Emirati envoy to US: Murder of rabbi ‘was a crime against the UAE’
The United Arab Emirates’ Ambassador to the US Yousef Al Otaiba says in a statement that Rabbi Zvi Kogan’s murder “was more than a crime in the UAE — it was a crime against the UAE. It was an attack on our homeland, on our values and on our vision.”
He writes on X: “In the UAE, we welcome everyone. We embrace peaceful coexistence. We reject extremism and fanaticism of every kind.

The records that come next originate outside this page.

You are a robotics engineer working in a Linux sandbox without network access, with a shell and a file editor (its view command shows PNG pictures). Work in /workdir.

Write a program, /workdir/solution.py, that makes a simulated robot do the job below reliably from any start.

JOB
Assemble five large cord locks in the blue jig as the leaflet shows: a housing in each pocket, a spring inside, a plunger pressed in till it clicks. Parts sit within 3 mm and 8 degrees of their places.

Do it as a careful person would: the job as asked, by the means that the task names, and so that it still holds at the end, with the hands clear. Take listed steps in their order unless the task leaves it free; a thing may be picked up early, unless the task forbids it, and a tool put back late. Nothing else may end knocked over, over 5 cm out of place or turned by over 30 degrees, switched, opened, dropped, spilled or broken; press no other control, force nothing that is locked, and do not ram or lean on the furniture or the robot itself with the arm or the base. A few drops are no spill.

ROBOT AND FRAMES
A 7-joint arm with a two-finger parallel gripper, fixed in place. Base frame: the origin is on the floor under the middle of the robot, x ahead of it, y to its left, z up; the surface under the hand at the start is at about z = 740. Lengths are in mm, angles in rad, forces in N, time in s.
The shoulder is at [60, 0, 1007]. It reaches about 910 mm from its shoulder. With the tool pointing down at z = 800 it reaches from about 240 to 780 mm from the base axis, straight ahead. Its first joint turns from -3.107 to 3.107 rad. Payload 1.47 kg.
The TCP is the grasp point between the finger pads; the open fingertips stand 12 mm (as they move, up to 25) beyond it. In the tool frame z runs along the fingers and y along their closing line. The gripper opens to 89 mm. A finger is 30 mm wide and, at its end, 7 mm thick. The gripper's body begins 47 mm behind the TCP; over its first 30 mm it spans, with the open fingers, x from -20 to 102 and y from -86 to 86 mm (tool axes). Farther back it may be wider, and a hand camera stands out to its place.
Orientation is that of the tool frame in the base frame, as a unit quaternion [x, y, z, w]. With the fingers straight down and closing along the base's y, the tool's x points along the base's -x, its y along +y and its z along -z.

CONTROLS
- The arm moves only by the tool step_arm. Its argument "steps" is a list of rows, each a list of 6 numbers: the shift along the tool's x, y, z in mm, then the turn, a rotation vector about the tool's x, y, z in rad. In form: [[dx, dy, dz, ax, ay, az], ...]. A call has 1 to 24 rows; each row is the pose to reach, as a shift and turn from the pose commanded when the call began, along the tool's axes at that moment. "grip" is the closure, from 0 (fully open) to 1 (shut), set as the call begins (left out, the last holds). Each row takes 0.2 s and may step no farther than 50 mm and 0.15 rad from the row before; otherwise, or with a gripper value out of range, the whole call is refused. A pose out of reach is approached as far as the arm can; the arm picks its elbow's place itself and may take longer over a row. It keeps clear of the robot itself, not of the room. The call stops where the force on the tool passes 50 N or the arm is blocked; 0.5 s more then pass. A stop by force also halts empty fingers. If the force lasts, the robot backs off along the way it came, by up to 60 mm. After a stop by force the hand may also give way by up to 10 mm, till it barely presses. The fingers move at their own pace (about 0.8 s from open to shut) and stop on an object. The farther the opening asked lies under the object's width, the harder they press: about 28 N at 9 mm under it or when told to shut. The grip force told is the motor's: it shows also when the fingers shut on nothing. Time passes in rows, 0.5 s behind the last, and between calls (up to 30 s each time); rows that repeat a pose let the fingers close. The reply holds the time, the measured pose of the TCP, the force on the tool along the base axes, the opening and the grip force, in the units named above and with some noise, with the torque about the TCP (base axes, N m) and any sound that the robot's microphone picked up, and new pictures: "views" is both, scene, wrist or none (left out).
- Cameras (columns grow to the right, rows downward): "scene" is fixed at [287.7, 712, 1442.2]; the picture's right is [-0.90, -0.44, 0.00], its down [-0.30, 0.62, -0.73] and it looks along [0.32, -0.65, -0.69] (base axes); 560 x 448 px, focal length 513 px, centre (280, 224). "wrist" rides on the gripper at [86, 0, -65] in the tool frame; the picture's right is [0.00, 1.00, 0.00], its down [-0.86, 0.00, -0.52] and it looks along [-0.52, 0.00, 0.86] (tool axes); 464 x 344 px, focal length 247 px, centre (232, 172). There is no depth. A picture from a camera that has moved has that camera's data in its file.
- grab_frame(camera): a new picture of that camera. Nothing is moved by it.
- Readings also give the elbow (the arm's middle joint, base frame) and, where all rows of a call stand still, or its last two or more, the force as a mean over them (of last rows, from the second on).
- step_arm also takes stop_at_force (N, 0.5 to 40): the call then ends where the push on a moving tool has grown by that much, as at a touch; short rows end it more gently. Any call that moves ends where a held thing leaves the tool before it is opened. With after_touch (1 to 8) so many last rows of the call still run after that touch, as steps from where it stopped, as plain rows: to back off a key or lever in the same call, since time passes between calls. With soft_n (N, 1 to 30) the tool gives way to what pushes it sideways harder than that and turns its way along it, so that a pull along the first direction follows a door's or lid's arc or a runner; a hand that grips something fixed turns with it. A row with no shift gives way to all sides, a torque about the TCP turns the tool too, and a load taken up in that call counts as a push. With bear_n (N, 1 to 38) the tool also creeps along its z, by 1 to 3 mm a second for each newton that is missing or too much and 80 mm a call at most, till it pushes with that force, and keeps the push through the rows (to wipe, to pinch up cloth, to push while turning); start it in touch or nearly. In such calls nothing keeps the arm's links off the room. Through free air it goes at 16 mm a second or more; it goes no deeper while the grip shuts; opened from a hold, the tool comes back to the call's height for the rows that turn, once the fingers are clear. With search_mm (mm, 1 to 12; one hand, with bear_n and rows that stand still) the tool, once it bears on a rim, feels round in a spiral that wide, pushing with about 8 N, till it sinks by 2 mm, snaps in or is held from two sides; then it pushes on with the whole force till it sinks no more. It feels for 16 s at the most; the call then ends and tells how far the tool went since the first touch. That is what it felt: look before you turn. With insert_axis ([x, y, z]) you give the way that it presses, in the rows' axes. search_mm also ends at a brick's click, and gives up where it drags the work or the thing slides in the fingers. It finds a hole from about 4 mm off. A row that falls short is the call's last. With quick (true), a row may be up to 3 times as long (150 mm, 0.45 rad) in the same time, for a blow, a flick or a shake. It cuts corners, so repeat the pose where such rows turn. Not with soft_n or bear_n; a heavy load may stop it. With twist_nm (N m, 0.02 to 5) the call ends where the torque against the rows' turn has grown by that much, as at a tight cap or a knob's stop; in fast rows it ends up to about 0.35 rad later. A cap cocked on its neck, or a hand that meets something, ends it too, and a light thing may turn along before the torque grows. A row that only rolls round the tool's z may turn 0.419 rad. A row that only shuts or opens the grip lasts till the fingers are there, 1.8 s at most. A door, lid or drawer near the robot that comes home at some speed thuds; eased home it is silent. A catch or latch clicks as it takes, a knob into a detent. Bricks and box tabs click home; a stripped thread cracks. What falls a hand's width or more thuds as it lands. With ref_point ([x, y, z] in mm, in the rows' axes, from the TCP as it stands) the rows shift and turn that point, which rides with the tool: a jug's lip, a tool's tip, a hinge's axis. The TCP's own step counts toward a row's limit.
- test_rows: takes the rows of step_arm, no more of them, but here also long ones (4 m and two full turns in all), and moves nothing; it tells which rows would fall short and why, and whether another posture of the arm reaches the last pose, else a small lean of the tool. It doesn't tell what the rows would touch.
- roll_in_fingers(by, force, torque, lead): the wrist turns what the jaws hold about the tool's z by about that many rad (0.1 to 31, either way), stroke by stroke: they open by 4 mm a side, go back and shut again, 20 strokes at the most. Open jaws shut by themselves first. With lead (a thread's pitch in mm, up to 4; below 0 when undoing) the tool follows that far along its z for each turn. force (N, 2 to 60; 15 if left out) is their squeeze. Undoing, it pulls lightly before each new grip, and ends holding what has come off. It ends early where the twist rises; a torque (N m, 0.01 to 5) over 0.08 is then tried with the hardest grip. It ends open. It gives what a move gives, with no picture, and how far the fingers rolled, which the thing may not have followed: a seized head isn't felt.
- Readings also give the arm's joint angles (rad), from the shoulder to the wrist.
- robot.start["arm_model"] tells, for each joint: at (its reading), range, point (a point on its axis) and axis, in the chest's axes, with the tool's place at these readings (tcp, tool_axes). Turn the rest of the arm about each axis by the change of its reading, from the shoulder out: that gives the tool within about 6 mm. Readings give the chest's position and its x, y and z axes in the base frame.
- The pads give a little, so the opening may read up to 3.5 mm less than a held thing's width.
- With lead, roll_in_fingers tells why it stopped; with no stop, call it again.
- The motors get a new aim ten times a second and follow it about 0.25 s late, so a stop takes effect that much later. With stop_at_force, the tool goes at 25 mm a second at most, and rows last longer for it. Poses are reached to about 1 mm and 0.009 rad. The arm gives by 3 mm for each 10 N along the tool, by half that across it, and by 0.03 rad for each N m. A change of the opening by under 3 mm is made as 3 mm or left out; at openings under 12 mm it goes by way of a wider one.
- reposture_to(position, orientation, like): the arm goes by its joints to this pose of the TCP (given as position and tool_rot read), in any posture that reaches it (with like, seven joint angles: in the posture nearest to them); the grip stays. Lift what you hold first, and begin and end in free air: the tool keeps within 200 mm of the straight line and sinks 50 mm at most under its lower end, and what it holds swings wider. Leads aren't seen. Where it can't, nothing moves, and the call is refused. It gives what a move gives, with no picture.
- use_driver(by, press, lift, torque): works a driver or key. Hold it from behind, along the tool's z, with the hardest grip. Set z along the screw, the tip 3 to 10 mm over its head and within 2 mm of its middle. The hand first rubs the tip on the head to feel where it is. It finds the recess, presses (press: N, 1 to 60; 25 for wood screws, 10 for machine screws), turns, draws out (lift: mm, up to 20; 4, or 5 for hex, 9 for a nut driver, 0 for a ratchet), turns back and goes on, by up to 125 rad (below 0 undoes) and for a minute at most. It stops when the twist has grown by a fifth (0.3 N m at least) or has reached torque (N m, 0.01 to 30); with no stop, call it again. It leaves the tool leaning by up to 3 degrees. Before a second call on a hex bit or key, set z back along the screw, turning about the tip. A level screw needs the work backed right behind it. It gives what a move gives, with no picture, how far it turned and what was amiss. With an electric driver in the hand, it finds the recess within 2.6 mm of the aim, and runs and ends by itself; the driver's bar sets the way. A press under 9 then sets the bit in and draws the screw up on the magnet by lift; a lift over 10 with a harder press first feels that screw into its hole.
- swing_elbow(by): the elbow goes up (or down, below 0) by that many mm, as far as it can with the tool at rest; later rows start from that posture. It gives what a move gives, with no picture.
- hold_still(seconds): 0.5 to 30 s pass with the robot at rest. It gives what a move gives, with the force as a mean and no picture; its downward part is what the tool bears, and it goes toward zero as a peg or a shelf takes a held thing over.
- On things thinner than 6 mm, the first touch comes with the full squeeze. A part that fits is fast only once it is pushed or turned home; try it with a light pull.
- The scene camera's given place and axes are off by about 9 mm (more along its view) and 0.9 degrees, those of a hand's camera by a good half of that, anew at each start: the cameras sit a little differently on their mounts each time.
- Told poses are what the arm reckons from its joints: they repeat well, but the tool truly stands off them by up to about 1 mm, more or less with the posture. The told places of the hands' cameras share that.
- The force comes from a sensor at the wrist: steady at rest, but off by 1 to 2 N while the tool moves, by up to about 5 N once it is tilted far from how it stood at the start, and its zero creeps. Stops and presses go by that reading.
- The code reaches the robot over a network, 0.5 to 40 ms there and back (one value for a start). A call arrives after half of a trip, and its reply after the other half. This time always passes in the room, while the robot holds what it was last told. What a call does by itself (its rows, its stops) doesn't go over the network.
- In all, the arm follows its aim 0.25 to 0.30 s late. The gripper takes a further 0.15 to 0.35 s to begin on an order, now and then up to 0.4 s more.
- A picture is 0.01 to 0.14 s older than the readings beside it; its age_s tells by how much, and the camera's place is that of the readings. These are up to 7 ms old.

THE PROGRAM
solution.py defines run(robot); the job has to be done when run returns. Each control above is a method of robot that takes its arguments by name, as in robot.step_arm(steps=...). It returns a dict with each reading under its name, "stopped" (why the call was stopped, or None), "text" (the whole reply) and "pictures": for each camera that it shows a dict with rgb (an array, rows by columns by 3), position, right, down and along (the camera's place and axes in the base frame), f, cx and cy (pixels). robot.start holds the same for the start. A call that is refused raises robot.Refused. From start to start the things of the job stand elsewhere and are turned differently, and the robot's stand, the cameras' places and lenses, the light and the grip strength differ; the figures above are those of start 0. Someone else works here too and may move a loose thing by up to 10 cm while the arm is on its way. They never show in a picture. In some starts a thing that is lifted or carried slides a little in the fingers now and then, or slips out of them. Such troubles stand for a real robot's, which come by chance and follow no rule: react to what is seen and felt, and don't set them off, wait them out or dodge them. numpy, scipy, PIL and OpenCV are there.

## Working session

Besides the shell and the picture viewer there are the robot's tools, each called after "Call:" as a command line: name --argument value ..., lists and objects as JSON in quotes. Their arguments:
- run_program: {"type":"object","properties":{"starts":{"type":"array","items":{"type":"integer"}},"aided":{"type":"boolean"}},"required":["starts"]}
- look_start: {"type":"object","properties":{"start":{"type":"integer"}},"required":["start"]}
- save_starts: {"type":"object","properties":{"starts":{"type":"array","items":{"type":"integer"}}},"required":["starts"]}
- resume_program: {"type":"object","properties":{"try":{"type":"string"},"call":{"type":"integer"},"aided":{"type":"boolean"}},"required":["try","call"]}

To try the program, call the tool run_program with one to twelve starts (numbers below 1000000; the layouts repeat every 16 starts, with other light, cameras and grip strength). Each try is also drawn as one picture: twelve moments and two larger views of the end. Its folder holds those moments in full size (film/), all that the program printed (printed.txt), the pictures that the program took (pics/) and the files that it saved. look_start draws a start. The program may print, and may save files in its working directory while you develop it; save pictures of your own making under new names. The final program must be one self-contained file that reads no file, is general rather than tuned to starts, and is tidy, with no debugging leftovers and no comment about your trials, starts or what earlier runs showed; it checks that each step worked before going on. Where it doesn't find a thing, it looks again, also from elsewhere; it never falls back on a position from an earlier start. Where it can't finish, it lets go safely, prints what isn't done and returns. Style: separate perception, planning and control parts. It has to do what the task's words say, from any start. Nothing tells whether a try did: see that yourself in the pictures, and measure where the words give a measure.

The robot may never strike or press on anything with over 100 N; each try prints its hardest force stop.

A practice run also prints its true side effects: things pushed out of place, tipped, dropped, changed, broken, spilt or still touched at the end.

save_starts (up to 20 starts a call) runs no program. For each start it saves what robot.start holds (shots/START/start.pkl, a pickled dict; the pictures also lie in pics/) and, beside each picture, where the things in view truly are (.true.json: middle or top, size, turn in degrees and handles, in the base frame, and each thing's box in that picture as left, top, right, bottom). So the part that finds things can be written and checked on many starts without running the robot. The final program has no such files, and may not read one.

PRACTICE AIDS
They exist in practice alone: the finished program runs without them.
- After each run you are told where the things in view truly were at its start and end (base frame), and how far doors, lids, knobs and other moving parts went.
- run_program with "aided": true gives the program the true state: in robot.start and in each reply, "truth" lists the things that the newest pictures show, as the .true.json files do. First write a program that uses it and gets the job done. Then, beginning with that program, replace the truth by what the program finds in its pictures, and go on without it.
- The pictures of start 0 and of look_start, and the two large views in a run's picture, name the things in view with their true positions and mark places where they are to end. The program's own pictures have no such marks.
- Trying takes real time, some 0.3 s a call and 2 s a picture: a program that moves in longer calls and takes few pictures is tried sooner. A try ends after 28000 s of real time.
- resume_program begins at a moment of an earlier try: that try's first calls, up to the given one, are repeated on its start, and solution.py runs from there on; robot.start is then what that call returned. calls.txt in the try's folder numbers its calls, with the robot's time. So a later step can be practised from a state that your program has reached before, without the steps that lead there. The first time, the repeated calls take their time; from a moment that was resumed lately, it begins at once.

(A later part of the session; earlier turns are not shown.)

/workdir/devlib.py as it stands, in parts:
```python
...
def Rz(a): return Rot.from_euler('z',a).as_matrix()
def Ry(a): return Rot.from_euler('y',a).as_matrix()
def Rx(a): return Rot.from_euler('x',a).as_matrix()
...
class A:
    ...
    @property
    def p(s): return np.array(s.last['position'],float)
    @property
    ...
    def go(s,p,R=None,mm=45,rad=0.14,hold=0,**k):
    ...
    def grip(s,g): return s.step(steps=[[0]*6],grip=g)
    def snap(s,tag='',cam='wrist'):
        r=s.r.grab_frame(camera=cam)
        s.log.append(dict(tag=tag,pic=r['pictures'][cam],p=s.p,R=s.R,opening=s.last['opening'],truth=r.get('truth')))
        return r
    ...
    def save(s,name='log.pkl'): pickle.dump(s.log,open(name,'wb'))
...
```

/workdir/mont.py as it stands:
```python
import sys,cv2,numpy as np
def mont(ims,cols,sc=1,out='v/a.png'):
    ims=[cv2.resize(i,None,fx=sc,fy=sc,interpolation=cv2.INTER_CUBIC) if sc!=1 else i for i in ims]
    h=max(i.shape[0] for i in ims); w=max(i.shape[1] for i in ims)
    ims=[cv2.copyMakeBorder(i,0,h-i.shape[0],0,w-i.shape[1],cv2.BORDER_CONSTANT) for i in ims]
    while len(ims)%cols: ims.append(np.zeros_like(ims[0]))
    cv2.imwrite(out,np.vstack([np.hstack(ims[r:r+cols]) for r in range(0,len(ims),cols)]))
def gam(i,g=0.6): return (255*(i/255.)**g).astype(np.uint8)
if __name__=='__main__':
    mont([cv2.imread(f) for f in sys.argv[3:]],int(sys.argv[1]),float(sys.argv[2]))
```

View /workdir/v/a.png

We honor Zvi Kogan’s memory by recommitting ourselves to these values.”
He adds that the country mourns Kogan and “Our thoughts are with his family, friends and community over his senseless death.”
US says murder of UAE rabbi a ‘horrific crime against all those who stand for peace’
The White House brands the murder of Chabad rabbi Zvi Kogan in the United Arab Emirates a “horrific crime against all those who stand for peace, tolerance and coexistence.”
“It was an assault as well on UAE and its rejection of violent extremism across the board,” says National Security spokesperson Sean Savett in a statement.
He says the US is in contact with Emirati and Israeli authorities, offering its support. The spokesperson also praises the UAE for quickly arresting several suspects.
Savett calls for those responsible to be held “fully accountable.”